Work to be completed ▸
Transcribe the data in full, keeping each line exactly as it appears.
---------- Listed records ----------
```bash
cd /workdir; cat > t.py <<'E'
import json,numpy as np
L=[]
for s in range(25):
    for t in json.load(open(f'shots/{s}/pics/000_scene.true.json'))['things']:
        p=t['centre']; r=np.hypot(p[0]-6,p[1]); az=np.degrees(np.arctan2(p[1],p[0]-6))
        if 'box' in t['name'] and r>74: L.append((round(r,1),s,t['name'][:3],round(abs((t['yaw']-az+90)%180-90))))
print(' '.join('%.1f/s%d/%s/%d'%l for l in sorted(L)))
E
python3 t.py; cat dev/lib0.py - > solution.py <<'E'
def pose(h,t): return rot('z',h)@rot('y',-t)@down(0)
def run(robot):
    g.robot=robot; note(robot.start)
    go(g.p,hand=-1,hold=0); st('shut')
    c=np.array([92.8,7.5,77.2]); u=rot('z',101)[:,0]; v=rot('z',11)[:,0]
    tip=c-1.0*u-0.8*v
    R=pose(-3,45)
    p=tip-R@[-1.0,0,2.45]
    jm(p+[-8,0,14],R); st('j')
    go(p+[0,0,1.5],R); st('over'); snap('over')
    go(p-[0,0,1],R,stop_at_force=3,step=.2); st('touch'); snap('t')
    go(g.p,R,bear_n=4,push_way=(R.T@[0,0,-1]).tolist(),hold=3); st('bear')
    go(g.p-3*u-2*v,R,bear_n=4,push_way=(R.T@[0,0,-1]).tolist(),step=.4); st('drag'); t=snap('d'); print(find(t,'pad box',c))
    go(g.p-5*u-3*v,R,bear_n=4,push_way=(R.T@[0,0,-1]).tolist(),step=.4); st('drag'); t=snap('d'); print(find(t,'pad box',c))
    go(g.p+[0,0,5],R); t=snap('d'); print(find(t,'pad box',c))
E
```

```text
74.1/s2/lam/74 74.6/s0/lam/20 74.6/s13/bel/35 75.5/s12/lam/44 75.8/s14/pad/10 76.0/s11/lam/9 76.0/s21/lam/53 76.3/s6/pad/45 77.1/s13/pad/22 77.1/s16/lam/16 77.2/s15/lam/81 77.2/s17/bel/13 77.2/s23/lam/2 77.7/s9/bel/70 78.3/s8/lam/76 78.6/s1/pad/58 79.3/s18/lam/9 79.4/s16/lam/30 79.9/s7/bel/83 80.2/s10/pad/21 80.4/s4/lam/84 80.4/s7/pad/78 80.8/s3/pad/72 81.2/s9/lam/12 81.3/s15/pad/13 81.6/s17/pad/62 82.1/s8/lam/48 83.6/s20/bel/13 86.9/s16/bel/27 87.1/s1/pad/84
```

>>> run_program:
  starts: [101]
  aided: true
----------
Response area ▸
```bash
cd /workdir; cat > t.py <<'E'
import json,numpy as np
L=[]
for s in range(25):
    for t in json.load(open(f'shots/{s}/pics/000_scene.true.json'))['things']:
        p=t['centre']; r=np.hypot(p[0]-6,p[1]); az=np.degrees(np.arctan2(p[1],p[0]-6))
        if 'box' in t['name'] and r>74: L.append((round(r,1),s,t['name'][:3],round(abs((t['yaw']-az+90)%180-90))))
print(' '.join('%.1f/s%d/%s/%d'%l for l in sorted(L)))
E
python3 t.py; cat dev/lib0.py - > solution.py <<'E'
def pose(h,t): return rot('z',h)@rot('y',-t)@down(0)
def run(robot):
    g.robot=robot; note(robot.start)
    go(g.p,hand=-1,hold=0); st('shut')
    c=np.array([92.8,7.5,77.2]); u=rot('z',101)[:,0]; v=rot('z',11)[:,0]
    tip=c-1.0*u-0.8*v
    R=pose(-3,45)
    p=tip-R@[-1.0,0,2.45]
    jm(p+[-8,0,14],R); st('j')
    go(p+[0,0,1.5],R); st('over'); snap('over')
    go(p-[0,0,1],R,stop_at_force=3,step=.2); st('touch'); snap('t')
    go(g.p,R,bear_n=4,push_way=(R.T@[0,0,-1]).tolist(),hold=3); st('bear')
    go(g.p-3*u-2*v,R,bear_n=4,push_way=(R.T@[0,0,-1]).tolist(),step=.4); st('drag'); t=snap('d'); print(find(t,'pad box',c))
    go(g.p-5*u-3*v,R,bear_n=4,push_way=(R.T@[0,0,-1]).tolist(),step=.4); st('drag'); t=snap('d'); print(find(t,'pad box',c))
    go(g.p+[0,0,5],R); t=snap('d'); print(find(t,'pad box',c))
E
```

```text
74.1/s2/lam/74 74.6/s0/lam/20 74.6/s13/bel/35 75.5/s12/lam/44 75.8/s14/pad/10 76.0/s11/lam/9 76.0/s21/lam/53 76.3/s6/pad/45 77.1/s13/pad/22 77.1/s16/lam/16 77.2/s15/lam/81 77.2/s17/bel/13 77.2/s23/lam/2 77.7/s9/bel/70 78.3/s8/lam/76 78.6/s1/pad/58 79.3/s18/lam/9 79.4/s16/lam/30 79.9/s7/bel/83 80.2/s10/pad/21 80.4/s4/lam/84 80.4/s7/pad/78 80.8/s3/pad/72 81.2/s9/lam/12 81.3/s15/pad/13 81.6/s17/pad/62 82.1/s8/lam/48 83.6/s20/bel/13 86.9/s16/bel/27 87.1/s1/pad/84
```

>>> run_program:
  starts: [101]
  aided: true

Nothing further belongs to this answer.